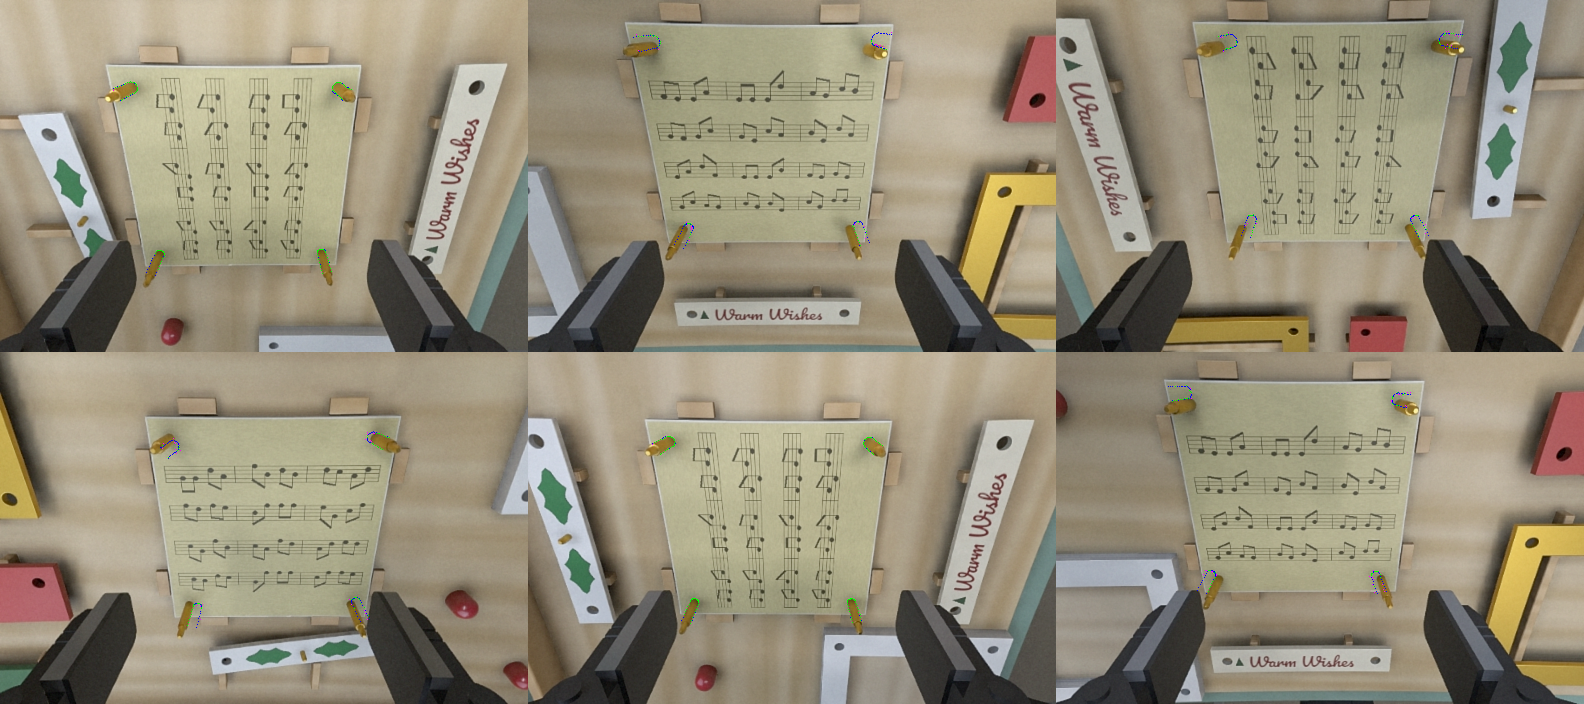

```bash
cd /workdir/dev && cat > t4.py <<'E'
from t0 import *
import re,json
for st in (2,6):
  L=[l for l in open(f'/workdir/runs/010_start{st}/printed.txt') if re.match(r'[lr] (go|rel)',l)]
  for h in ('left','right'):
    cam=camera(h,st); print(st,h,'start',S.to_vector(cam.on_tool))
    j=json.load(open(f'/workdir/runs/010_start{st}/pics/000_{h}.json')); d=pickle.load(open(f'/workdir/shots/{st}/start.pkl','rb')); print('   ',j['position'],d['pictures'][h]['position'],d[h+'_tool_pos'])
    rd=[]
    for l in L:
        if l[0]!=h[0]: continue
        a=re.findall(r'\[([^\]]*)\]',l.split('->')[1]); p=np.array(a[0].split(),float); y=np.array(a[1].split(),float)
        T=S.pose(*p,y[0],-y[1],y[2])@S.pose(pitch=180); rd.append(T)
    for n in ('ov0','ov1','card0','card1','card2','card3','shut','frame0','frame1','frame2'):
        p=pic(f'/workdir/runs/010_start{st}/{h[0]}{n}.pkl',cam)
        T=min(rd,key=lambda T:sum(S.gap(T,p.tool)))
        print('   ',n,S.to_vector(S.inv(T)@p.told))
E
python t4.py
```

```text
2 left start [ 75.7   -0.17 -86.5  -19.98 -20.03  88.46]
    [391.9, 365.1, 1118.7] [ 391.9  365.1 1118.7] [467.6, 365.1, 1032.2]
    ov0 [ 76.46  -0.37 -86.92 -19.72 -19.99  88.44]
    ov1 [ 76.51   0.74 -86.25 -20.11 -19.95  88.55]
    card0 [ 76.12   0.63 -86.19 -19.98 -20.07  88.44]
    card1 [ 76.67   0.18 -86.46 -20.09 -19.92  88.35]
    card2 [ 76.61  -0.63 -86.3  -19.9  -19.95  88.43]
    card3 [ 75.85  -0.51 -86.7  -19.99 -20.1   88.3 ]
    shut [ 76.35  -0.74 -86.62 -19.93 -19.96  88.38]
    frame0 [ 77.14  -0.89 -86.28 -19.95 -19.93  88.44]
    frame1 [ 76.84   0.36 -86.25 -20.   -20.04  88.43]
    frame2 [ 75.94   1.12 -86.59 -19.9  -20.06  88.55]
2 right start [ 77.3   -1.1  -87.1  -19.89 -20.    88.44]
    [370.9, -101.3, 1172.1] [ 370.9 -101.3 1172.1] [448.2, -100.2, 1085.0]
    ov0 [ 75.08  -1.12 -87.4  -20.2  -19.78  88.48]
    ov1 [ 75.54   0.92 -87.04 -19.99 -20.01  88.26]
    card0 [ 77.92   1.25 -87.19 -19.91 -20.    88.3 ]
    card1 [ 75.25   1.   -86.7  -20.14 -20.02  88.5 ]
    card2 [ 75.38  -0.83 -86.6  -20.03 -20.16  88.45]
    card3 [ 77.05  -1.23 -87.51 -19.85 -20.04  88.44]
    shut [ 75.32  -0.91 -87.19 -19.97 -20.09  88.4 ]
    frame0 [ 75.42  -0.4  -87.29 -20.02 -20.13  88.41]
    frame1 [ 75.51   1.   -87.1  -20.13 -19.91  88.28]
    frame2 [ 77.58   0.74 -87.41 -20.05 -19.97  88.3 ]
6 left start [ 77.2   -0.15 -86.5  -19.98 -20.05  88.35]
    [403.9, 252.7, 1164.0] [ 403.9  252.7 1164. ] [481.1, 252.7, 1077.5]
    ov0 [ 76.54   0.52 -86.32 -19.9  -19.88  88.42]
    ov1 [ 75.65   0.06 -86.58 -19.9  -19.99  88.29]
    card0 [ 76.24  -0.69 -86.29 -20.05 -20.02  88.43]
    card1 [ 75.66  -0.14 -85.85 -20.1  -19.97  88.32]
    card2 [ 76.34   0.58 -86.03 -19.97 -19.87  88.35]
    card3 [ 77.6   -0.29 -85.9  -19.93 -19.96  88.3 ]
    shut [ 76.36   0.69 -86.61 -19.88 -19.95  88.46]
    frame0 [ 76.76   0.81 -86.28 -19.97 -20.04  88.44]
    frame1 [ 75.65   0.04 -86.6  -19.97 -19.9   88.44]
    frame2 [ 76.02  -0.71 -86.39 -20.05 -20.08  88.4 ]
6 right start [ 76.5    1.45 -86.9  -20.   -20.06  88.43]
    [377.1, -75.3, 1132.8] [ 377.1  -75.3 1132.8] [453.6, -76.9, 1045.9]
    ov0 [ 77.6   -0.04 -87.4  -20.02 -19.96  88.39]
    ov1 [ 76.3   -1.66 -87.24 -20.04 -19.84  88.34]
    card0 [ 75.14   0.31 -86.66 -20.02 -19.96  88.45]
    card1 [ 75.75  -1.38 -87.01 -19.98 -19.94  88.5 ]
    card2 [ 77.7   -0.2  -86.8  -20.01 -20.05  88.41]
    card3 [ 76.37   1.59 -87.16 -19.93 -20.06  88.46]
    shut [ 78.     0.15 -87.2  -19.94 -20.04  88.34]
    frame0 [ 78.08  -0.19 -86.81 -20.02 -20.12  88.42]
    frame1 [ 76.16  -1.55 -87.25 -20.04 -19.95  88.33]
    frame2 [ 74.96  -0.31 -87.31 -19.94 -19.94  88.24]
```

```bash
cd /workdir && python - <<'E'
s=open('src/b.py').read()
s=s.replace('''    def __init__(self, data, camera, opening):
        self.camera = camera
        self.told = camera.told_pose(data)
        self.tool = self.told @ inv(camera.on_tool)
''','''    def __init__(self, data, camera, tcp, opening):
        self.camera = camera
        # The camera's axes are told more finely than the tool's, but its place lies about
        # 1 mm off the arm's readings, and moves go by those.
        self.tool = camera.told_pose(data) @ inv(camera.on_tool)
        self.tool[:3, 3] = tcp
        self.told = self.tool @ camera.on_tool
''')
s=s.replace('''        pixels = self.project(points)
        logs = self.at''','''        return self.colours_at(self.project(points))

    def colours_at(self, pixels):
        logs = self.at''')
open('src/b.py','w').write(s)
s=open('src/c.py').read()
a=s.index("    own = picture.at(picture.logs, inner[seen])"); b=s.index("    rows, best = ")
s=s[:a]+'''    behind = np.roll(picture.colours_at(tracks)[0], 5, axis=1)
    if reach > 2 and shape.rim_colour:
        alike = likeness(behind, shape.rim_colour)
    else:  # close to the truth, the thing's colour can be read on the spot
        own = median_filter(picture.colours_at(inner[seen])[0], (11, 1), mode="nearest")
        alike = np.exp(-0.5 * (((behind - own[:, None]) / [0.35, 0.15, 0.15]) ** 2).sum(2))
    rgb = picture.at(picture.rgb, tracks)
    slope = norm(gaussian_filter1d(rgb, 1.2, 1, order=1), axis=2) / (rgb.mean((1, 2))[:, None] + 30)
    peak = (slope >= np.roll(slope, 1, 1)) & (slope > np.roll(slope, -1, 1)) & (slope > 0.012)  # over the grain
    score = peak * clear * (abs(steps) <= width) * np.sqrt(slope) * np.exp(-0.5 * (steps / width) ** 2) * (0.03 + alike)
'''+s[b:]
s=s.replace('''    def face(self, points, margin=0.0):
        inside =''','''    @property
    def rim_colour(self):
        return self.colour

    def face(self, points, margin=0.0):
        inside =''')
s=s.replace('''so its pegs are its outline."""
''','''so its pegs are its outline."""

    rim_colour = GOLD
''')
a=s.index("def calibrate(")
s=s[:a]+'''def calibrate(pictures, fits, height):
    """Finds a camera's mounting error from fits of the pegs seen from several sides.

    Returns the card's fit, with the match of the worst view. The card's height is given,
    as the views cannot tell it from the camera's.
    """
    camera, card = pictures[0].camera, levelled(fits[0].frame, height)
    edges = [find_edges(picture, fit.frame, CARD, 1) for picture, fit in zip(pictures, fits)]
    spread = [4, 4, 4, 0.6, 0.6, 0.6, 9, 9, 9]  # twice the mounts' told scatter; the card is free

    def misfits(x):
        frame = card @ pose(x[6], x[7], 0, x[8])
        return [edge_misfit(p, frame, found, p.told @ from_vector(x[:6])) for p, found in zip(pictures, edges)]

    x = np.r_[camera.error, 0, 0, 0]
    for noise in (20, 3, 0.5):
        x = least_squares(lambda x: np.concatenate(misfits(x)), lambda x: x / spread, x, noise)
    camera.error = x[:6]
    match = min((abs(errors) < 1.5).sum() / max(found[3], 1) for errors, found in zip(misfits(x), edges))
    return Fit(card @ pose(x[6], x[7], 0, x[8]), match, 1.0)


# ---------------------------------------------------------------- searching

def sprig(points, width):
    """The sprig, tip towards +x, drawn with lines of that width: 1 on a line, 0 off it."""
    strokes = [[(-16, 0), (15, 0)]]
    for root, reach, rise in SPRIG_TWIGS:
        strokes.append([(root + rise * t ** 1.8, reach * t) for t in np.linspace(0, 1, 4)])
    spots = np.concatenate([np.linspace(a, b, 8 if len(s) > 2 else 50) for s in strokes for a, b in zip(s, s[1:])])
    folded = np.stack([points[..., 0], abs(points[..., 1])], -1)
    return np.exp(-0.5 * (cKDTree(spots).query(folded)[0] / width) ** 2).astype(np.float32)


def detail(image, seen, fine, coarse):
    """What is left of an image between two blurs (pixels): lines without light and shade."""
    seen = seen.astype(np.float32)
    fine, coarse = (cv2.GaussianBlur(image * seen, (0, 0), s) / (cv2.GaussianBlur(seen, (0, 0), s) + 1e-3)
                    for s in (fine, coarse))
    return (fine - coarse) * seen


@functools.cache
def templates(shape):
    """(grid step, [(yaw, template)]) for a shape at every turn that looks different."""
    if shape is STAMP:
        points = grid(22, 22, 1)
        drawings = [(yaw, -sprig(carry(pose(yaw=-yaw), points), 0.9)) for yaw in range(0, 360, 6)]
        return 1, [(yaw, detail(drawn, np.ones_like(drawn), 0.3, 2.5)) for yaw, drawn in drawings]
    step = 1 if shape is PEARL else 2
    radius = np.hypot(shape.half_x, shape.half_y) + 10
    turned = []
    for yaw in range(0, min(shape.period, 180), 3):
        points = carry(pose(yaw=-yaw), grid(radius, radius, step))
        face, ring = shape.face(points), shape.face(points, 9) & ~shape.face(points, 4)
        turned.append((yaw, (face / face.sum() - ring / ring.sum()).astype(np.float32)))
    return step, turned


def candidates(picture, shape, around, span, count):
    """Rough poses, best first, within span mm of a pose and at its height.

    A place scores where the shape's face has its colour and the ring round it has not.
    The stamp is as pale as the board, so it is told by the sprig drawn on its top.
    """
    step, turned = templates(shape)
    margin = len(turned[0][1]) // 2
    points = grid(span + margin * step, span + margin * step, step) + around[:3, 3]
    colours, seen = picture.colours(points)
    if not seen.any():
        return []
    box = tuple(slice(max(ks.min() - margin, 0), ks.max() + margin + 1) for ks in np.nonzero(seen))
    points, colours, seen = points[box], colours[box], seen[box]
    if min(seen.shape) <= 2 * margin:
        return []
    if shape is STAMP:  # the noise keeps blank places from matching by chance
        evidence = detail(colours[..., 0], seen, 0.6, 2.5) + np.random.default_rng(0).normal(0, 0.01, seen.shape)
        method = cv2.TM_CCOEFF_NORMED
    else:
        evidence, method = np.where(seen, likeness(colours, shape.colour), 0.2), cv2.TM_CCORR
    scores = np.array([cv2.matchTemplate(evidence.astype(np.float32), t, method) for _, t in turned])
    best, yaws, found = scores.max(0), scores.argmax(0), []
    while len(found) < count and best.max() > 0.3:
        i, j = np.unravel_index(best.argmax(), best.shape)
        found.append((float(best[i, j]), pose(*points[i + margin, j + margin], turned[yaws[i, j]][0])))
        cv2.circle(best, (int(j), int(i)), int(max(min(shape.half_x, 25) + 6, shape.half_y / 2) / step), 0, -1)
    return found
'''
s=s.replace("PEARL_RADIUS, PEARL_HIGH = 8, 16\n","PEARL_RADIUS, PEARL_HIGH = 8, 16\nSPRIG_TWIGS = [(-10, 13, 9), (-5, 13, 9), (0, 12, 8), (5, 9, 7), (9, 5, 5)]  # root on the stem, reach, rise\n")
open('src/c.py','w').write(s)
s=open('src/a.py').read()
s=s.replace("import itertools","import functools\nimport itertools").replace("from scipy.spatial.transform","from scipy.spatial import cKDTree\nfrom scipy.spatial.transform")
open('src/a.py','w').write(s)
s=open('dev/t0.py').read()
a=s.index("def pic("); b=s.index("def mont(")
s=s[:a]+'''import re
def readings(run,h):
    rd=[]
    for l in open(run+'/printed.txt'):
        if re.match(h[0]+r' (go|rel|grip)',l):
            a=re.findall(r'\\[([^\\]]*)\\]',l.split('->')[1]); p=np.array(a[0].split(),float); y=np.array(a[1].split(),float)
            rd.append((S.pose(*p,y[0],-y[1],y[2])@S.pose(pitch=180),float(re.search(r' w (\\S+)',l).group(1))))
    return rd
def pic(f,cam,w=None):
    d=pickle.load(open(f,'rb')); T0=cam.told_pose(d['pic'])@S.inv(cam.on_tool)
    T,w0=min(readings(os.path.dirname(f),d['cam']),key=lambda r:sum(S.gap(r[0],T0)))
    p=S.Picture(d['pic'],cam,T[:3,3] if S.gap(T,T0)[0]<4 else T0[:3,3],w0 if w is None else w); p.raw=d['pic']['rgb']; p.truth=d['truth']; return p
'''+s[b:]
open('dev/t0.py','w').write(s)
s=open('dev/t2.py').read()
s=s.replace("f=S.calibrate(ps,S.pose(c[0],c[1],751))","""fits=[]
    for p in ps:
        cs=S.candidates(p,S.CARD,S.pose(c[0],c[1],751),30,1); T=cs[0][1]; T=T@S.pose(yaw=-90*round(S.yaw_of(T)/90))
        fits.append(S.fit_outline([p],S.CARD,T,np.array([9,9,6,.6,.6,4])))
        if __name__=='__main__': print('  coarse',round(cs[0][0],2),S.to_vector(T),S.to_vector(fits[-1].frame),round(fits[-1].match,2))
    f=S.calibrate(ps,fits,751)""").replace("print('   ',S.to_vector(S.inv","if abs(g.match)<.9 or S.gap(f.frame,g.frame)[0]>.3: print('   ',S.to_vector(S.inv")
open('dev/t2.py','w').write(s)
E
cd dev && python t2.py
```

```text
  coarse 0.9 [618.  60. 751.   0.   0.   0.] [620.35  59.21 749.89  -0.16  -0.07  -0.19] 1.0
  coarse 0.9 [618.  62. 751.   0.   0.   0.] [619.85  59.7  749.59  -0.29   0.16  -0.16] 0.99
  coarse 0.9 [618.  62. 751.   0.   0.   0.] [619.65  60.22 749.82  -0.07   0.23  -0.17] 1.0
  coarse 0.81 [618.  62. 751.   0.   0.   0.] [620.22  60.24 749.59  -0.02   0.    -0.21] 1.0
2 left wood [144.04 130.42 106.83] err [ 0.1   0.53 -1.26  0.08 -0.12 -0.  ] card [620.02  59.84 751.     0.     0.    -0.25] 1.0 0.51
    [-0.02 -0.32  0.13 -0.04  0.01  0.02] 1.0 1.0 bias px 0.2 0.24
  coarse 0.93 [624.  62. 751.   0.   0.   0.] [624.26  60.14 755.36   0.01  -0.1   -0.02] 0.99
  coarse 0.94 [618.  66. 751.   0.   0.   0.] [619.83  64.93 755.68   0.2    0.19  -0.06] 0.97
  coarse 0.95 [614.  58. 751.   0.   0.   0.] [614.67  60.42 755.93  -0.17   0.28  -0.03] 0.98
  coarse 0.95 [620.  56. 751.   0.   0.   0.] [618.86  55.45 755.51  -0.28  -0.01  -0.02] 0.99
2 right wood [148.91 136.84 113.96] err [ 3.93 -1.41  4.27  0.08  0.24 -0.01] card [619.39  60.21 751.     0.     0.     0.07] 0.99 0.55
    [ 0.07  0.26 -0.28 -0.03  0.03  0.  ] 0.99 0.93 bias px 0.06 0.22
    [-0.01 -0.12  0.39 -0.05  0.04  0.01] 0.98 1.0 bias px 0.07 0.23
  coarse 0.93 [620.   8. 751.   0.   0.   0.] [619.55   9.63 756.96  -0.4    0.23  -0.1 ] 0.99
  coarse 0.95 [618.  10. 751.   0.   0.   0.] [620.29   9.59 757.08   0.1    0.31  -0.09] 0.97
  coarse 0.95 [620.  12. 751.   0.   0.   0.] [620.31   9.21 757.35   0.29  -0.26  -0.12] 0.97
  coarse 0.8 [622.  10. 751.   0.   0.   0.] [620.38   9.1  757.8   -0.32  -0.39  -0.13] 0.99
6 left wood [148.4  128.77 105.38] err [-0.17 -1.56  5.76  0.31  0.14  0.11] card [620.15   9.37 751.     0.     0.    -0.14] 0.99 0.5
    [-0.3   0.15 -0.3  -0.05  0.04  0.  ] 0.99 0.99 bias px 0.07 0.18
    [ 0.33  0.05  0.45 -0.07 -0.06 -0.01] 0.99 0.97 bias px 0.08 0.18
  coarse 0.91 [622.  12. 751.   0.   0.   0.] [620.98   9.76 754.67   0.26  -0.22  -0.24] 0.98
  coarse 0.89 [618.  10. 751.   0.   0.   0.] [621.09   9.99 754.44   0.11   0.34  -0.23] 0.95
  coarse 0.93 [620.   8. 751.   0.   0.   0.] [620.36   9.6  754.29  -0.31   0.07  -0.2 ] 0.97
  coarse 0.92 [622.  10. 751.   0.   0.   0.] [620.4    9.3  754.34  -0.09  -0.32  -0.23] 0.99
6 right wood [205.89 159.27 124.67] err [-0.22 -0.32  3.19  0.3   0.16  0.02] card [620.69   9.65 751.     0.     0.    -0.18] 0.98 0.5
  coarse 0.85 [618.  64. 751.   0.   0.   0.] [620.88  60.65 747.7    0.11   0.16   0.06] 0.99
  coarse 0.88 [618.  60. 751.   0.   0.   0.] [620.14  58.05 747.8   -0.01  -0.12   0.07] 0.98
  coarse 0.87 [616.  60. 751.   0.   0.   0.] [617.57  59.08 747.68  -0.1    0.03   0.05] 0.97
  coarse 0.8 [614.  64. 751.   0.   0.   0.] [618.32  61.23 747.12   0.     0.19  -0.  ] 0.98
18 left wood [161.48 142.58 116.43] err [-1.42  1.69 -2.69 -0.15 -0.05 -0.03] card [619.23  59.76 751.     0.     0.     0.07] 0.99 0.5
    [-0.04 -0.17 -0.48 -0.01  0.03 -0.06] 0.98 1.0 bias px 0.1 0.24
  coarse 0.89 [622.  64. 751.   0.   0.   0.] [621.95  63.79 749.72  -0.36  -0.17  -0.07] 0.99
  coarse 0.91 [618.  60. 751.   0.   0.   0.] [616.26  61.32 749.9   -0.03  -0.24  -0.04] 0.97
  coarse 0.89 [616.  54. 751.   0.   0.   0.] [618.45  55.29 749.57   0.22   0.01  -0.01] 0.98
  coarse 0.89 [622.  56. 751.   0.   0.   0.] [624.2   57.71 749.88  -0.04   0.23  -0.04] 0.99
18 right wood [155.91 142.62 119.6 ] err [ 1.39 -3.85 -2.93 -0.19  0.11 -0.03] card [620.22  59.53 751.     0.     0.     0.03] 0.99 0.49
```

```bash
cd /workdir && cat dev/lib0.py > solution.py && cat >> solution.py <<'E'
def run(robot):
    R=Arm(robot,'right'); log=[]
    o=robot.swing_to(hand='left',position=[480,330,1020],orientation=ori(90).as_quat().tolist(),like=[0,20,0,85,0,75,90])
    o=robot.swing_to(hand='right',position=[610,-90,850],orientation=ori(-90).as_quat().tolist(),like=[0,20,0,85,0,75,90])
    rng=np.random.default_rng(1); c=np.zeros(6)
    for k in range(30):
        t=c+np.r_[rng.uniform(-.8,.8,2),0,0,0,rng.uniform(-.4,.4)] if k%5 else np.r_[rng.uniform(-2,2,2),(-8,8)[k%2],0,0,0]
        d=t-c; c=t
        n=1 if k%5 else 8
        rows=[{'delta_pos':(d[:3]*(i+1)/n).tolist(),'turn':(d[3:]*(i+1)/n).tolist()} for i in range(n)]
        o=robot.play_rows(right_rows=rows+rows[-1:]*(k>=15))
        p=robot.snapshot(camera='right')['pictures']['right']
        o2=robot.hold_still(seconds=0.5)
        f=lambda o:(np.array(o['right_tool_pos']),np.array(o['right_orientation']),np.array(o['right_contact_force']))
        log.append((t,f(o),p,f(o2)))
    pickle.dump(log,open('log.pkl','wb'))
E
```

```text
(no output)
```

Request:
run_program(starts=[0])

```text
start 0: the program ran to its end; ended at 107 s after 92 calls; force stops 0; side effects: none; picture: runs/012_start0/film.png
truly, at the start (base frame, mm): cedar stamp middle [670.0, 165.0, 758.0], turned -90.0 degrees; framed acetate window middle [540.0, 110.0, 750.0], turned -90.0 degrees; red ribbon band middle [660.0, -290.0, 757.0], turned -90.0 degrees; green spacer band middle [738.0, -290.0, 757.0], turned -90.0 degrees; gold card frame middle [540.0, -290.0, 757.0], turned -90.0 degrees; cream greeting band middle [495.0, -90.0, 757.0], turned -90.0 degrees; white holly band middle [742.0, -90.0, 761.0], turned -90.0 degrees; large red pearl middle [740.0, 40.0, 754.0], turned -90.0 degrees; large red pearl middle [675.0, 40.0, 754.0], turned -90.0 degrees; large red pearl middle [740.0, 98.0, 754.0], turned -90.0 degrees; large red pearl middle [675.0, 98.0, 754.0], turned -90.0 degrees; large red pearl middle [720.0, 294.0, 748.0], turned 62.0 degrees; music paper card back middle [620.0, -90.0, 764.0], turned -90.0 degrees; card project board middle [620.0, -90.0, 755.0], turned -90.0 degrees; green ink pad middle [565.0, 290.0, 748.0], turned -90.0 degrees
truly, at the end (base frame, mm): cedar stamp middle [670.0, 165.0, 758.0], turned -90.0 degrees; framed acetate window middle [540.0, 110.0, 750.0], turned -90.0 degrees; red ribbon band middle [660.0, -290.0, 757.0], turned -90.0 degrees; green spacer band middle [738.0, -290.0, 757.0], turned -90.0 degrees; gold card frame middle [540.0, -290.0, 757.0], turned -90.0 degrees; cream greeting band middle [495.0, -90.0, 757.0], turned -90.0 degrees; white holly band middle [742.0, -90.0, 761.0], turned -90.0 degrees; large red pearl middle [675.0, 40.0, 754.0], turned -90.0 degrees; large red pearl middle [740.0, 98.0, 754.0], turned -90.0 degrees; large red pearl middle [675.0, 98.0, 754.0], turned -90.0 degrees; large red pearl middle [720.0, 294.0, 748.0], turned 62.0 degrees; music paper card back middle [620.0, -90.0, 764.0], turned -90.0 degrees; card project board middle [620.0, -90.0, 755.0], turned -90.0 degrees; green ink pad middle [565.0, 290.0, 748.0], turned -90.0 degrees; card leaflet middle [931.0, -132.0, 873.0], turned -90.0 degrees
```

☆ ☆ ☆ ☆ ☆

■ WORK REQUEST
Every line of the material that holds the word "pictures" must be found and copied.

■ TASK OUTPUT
    j=json.load(open(f'/workdir/runs/010_start{st}/pics/000_{h}.json')); d=pickle.load(open(f'/workdir/shots/{st}/start.pkl','rb')); print('   ',j['position'],d['pictures'][h]['position'],d[h+'_tool_pos'])
s=s[:a]+'''def calibrate(pictures, fits, height):
    camera, card = pictures[0].camera, levelled(fits[0].frame, height)
    edges = [find_edges(picture, fit.frame, CARD, 1) for picture, fit in zip(pictures, fits)]
        return [edge_misfit(p, frame, found, p.told @ from_vector(x[:6])) for p, found in zip(pictures, edges)]
        p=robot.snapshot(camera='right')['pictures']['right']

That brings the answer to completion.